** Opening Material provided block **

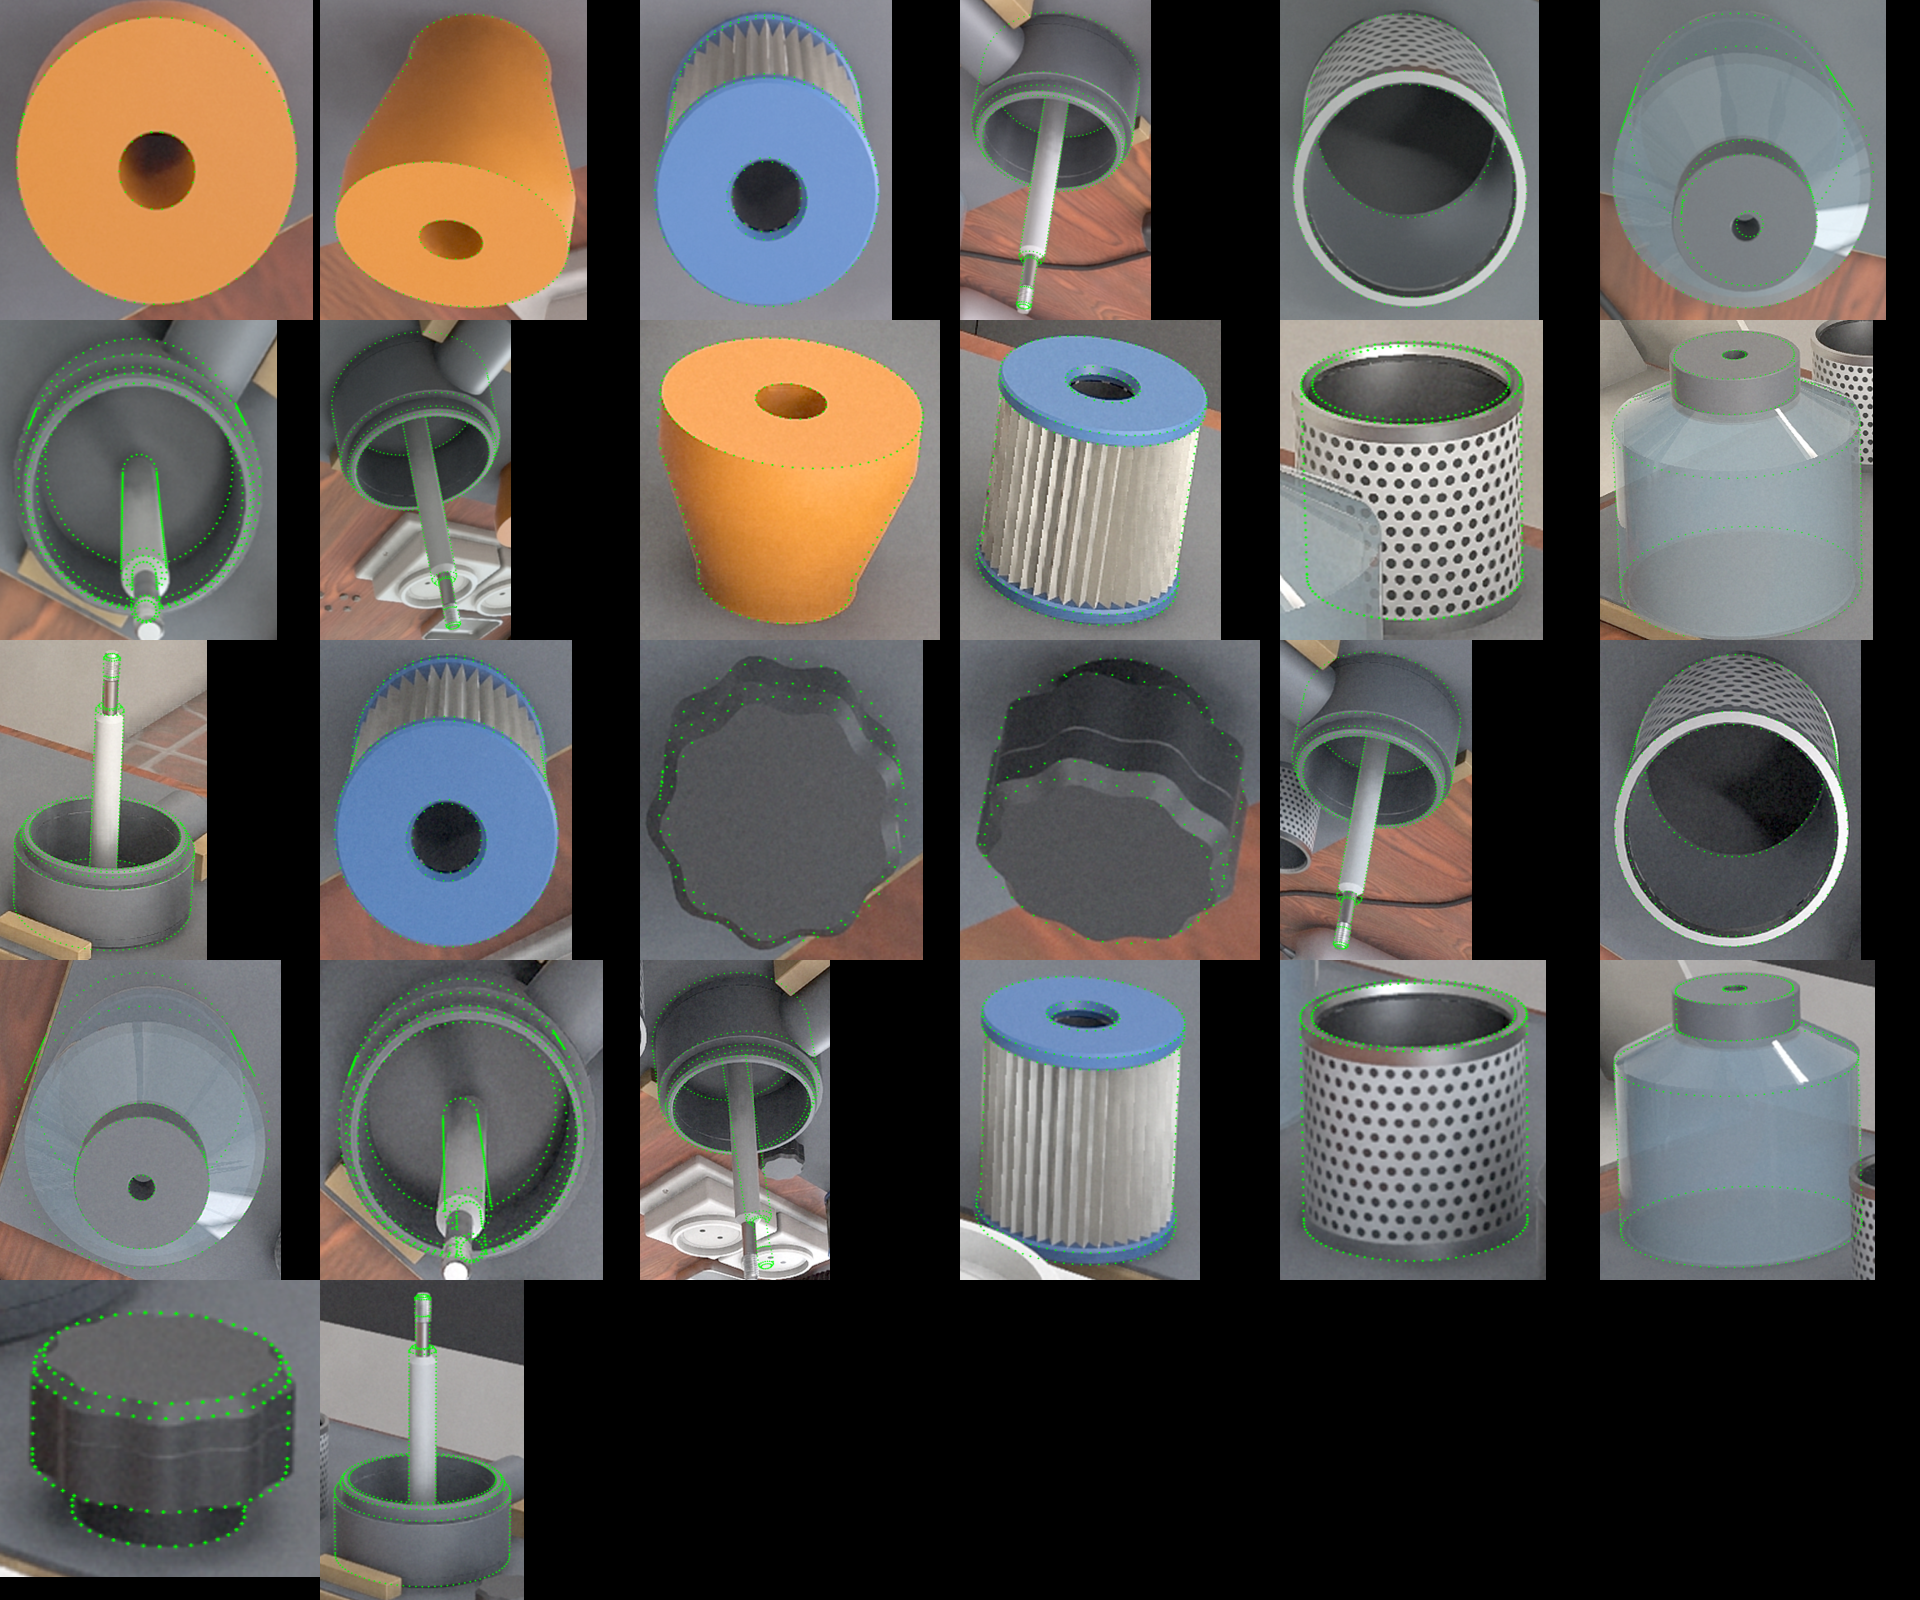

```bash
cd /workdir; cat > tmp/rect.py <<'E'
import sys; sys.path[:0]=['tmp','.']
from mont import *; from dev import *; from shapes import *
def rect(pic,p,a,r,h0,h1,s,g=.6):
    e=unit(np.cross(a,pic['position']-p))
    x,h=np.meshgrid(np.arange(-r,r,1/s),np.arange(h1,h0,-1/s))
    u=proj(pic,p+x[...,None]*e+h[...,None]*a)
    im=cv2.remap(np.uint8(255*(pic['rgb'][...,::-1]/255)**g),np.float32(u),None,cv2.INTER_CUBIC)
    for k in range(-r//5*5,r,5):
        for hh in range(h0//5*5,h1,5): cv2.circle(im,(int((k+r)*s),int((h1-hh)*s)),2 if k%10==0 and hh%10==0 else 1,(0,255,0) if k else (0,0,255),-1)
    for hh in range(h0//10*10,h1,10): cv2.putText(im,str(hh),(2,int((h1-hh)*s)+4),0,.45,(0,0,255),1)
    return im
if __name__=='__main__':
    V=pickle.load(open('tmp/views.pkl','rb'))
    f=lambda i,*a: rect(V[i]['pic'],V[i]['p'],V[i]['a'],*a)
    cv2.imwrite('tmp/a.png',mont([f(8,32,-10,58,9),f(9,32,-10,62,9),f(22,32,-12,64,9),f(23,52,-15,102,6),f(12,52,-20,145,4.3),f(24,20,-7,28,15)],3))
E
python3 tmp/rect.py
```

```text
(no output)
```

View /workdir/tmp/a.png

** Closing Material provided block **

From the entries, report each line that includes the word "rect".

cd /workdir; cat > tmp/rect.py <<'E'
def rect(pic,p,a,r,h0,h1,s,g=.6):
    f=lambda i,*a: rect(V[i]['pic'],V[i]['p'],V[i]['a'],*a)
python3 tmp/rect.py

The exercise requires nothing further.